La empresa Fiat le regaló 25 autos de su modelo 133 al plantel nacional, a modo de agradecimiento por el logro. Los beneficiados fueron los 22 futbolistas del plantel, más el técnico César Menotti, el médico Rubén Olivia y el preparador físico Ricardo Pizzarotti.
Un momento muy particular se vivió en la madrugada del lunes 26, cuando eran pocos los argentinos que dormían. Así lo relato César Luis Menotti: “Salimos en un auto por la avenida del Libertador, esperando que se despejara el centro de la ciudad de Buenos Aires.
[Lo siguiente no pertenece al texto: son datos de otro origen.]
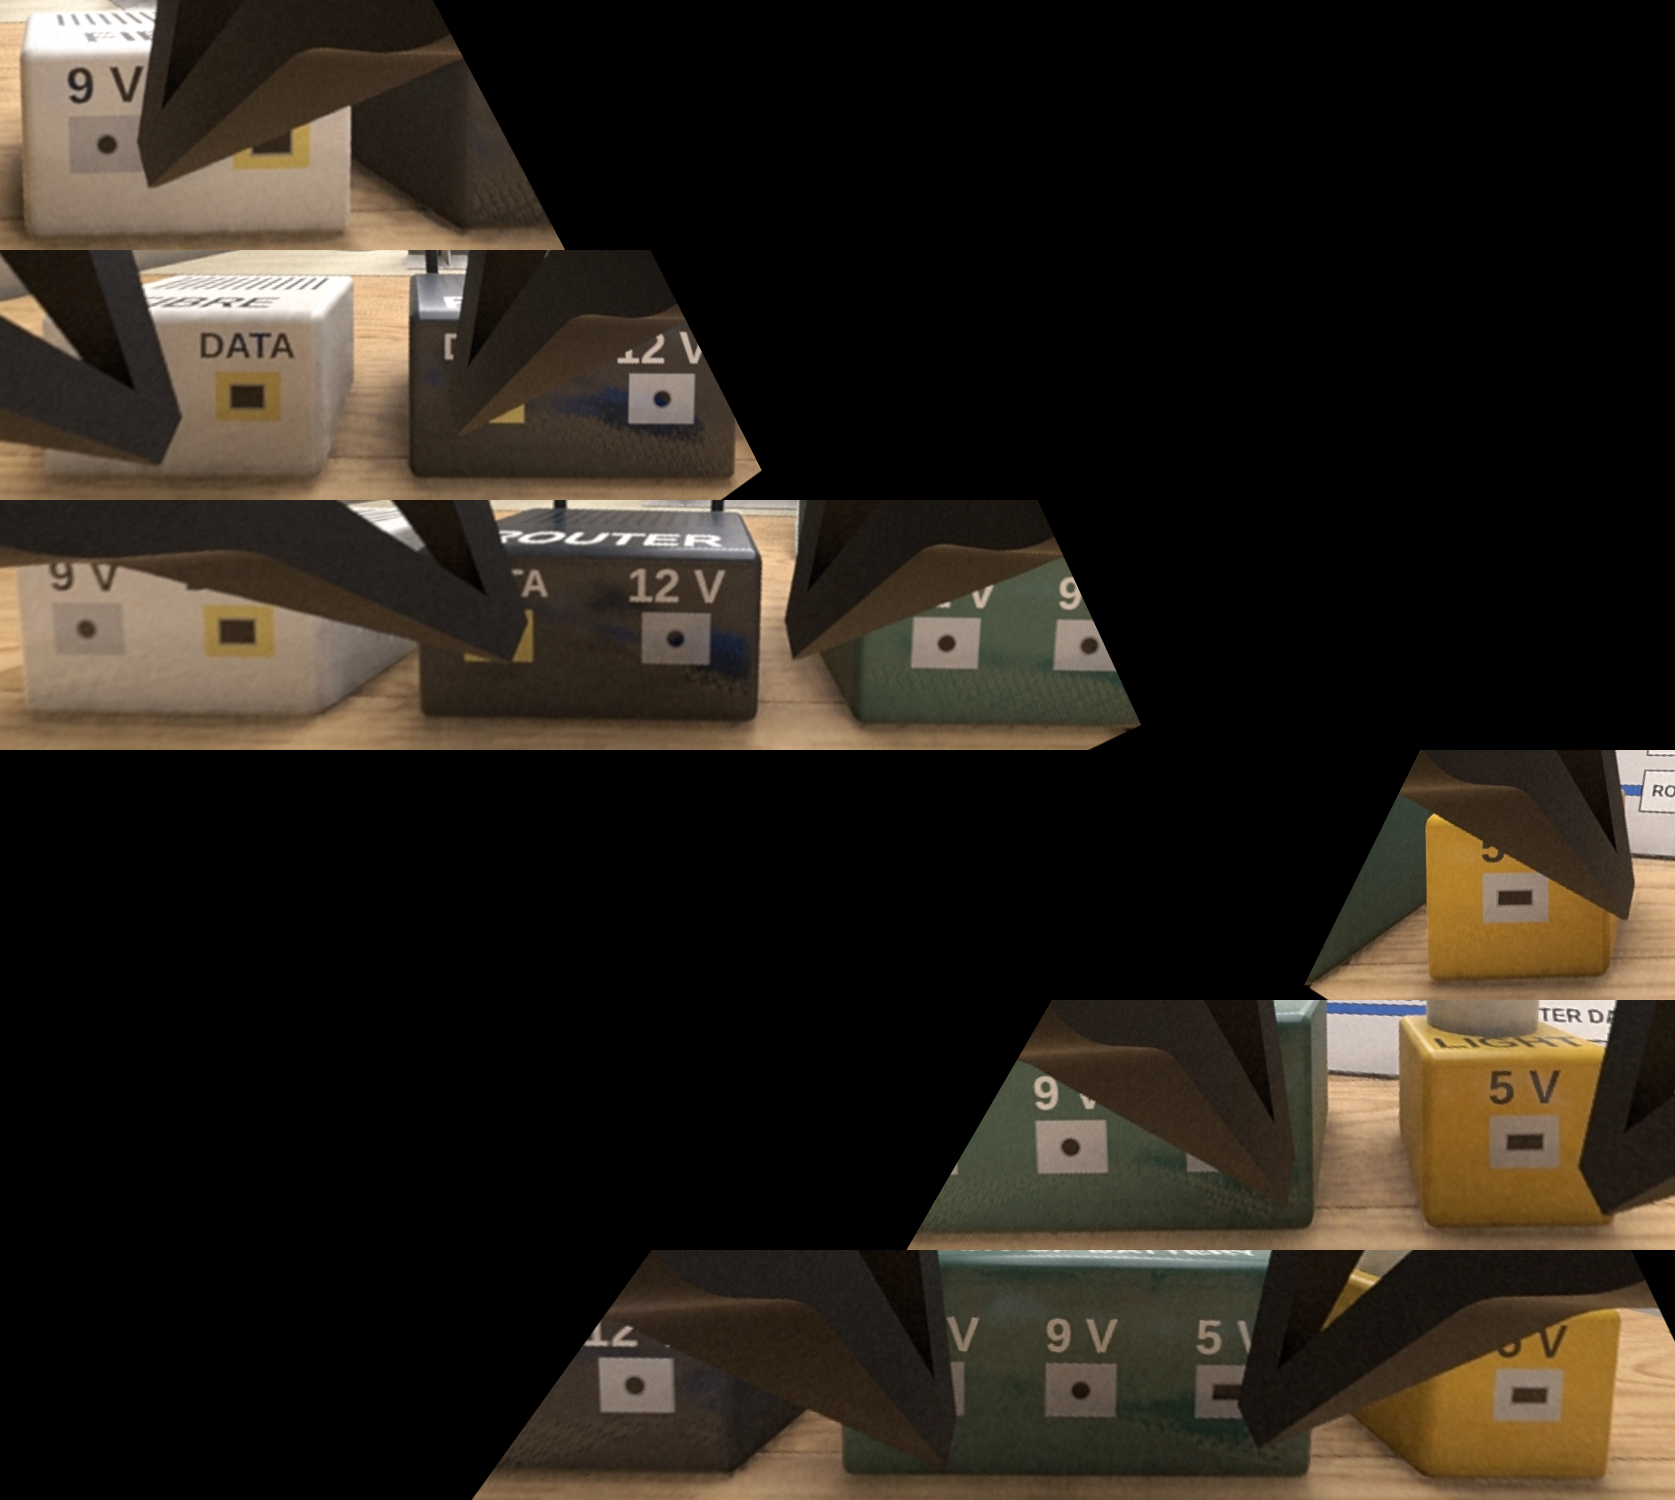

Encontramos un bolichito oscuro, donde no había casi nadie y nos juntamos todos los del cuerpo técnico, más un par de amigos que tenían la camioneta y la ropa preparada. Allí subimos a eso de las cuatro y media y comenzamos a cambiarnos con la vestimenta de los jugadores: camiseta, pantalón y medias. Estacionamos cerca del Obelisco, donde todavía había más de cien personas festejando. Me dio mucha vergüenza, pero se abrieron las puertas, salté a la calle y empecé a correr. Enseguida me di cuenta de que nadie me reconocía, porque era demasiado sorpresivo, hasta que un hombre gritó: “Menotti”. Todos se vinieron encima, pero llegué hasta la camioneta. Había cumplido la promesa de dar la vuelta olímpica al Obelisco”.
Fuimos 25 millones de argentinos los que jugamos aquel Mundial. La alegría desbordante fue tan grande como el acto de justicia que se había derramado sobre la historia del fútbol: Argentina campeón del Mundo.